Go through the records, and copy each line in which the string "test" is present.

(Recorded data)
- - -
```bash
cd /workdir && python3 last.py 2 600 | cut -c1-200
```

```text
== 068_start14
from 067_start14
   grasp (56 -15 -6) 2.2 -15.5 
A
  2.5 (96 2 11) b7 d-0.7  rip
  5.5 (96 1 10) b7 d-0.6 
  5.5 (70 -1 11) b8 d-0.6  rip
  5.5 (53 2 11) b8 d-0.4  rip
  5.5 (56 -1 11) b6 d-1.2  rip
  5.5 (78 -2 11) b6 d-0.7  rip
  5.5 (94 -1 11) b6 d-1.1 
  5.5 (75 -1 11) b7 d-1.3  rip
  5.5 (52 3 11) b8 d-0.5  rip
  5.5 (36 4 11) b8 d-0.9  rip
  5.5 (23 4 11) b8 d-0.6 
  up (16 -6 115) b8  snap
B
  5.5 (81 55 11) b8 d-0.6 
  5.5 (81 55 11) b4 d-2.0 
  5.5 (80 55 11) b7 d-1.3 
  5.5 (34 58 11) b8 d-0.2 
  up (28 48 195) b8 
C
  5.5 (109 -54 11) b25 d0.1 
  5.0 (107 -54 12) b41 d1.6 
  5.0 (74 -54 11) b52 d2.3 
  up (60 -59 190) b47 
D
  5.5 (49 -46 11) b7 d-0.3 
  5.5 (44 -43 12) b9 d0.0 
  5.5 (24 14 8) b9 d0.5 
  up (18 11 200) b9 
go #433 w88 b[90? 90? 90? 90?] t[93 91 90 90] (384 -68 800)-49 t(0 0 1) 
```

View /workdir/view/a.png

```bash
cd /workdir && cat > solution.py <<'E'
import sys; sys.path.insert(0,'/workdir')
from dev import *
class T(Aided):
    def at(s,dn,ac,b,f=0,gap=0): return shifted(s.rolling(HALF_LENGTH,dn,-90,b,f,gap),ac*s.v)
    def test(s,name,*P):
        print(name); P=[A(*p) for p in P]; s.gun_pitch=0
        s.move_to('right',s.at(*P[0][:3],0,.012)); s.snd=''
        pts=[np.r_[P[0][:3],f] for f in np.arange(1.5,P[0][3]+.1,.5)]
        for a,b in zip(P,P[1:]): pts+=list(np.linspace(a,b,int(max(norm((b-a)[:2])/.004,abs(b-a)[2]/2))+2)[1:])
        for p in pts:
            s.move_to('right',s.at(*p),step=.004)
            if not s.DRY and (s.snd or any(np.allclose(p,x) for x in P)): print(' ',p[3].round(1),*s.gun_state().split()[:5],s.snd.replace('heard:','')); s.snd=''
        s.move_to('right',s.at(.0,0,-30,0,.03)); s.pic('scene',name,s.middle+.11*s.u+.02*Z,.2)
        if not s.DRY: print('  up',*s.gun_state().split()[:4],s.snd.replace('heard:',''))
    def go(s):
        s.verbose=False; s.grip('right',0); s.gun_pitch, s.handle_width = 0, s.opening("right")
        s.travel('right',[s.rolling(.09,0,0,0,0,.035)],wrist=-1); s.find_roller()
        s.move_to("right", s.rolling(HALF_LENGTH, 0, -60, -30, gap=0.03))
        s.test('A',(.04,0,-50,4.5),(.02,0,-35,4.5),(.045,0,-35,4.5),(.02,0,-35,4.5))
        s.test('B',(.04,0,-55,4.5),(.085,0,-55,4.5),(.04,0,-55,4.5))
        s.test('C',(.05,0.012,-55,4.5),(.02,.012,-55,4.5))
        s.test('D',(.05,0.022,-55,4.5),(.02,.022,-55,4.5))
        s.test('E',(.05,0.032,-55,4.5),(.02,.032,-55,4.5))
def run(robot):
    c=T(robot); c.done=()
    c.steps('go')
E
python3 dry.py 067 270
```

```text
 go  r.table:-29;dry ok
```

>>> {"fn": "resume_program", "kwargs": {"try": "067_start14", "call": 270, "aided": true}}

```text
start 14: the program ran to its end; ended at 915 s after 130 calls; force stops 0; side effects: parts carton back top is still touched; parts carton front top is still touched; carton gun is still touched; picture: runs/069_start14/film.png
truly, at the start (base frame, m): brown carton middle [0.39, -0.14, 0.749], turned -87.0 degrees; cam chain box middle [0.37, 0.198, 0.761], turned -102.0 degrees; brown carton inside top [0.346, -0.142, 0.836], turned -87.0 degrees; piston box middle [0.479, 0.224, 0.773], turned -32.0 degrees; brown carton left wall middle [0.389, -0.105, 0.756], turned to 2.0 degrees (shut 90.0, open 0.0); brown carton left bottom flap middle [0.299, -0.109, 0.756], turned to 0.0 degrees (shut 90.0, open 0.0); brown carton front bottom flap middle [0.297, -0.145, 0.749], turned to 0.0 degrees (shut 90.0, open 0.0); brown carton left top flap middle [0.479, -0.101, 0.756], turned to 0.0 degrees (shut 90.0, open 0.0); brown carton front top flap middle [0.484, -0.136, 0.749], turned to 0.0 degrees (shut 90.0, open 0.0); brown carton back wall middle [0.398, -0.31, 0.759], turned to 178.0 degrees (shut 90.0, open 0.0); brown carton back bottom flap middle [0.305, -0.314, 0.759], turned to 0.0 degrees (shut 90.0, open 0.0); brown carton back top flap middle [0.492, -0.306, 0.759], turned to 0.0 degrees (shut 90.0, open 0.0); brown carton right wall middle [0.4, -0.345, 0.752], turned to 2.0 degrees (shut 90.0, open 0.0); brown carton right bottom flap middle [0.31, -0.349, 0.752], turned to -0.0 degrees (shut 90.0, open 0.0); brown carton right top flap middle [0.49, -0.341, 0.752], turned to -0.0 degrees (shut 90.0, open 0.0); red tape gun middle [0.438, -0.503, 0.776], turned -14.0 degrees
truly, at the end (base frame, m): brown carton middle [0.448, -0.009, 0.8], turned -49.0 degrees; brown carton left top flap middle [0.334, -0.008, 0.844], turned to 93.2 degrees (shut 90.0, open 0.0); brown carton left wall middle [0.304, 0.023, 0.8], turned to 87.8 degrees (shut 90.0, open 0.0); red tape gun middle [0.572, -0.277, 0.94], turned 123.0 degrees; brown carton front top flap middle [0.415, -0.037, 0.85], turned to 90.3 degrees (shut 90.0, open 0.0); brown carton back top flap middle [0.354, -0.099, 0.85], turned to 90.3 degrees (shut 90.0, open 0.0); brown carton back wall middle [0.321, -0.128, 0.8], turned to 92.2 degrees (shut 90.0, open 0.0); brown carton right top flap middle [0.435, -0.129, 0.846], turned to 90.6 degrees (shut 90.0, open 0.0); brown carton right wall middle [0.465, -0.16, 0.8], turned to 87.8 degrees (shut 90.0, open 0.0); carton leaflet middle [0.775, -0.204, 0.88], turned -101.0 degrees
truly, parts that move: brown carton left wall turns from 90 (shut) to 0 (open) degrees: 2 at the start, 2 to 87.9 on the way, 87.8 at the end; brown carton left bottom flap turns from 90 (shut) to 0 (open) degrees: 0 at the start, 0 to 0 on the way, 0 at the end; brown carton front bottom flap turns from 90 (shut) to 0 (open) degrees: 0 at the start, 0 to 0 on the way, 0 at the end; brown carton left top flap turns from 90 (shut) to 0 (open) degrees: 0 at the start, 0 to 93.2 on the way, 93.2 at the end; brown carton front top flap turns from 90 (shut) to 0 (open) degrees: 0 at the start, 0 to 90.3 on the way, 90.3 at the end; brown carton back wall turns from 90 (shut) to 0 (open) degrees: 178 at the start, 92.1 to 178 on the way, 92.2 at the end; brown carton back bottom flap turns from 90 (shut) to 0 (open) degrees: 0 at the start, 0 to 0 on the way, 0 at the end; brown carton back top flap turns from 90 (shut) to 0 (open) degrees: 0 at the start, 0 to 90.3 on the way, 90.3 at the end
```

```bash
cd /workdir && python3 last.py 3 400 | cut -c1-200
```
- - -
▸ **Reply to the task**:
    def test(s,name,*P):
        s.test('A',(.04,0,-50,4.5),(.02,0,-35,4.5),(.045,0,-35,4.5),(.02,0,-35,4.5))
        s.test('B',(.04,0,-55,4.5),(.085,0,-55,4.5),(.04,0,-55,4.5))
        s.test('C',(.05,0.012,-55,4.5),(.02,.012,-55,4.5))
        s.test('D',(.05,0.022,-55,4.5),(.02,.022,-55,4.5))
        s.test('E',(.05,0.032,-55,4.5),(.02,.032,-55,4.5))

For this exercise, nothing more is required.